あえて二手に……

「いよいよですね」

 蝋燭がベルゼに言う。

「そうだな。ついに佳境だな」

「面白かったですか?」

 机がベルゼに尋ねる。

「何を言う、楽しいのはこれからじゃ」

「それもそうですね」

「端海硝子のやつ、時々面白い一面を見せますね」

「発作のことか?」

「はい」

「そうだな、それが物語にどういう影響を与えるか楽しみだ」

 ベルゼが心底楽しそうに言う。

「ついに佳境。さらに面白くなる」




 ガラス少女になって七日目。

 私たちは桐村神社の本堂前に立っていた。島田君は昨日、青井が落としていった刀を持っている。時間は午後十二時。私が元に戻るまで残り十二時間。今日は夏休みが近いので、午前で授業は終わり。家から出るときにあのガラスのコップに別れは言ってきた。もし仮に、生きて帰れなかったときのために。……不安だから。

「端海」

 島田君が私を抱きしめる。

「福光さん……すみません」

 アイス北川が海ちゃんを抱く。

「北川く~ん」

 海ちゃんがじたばたしている。しかし、彼は強く抱きしめていて、逃げられない。

「あれ? 福光さんなんでバーナー二つ持ってるんですか? いつもは一つなのに」

「お守りみたいなもの。たくさんあったほうがいいでしょ~」

 そういって彼女は簡易バーナーを見せびらかす。

 ……よかないよ。

 ……簡易バーナーがお守りって……どういう神経してんだよ。
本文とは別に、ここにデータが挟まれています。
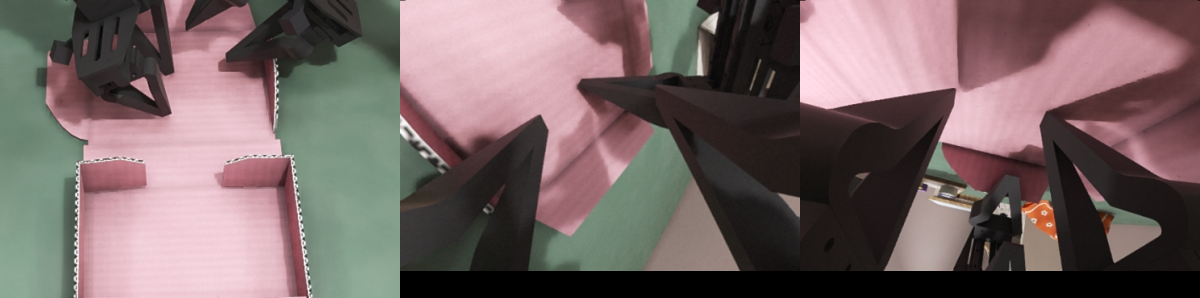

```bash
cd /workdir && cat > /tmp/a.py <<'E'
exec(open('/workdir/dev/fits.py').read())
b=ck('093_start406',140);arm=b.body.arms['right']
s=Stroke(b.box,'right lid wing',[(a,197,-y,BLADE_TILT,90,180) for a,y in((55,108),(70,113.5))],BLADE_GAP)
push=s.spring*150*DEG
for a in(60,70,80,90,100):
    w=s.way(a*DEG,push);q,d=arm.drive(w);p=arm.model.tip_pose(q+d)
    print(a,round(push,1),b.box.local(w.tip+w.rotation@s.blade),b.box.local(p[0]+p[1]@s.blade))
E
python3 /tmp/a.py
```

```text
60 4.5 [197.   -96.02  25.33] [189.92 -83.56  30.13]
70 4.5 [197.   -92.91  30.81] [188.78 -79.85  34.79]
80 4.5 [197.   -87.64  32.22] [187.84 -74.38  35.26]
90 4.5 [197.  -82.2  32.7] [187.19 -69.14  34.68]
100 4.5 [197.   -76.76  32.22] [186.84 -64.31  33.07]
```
しかもたくさんあればいいって……。まあ、彼女の場合は、特別か……。

「北川、開けてくれ」

 島田君の声を合図にアイス北川が鍵を開ける。

 カチャン。

 鍵を開き、本堂の中に入る。そんなに広い本堂ではないので、筋を捜し当て、入り口を見つけるのは容易だった。そこには地下へと続く階段があった。

「いよいよだね~」

「ああ」

「そうですね」

「行こうか」

『うん』

 私たちは階段を下りいく。地下に行くにつれ、ひんやりとしてくる。だんだんと戦いが近づいてくるのが分かる。ほんとは戦いたくないけど、仕方ないのよね。でも、よく考えれば私がガラス割りまくっていたからなんだ。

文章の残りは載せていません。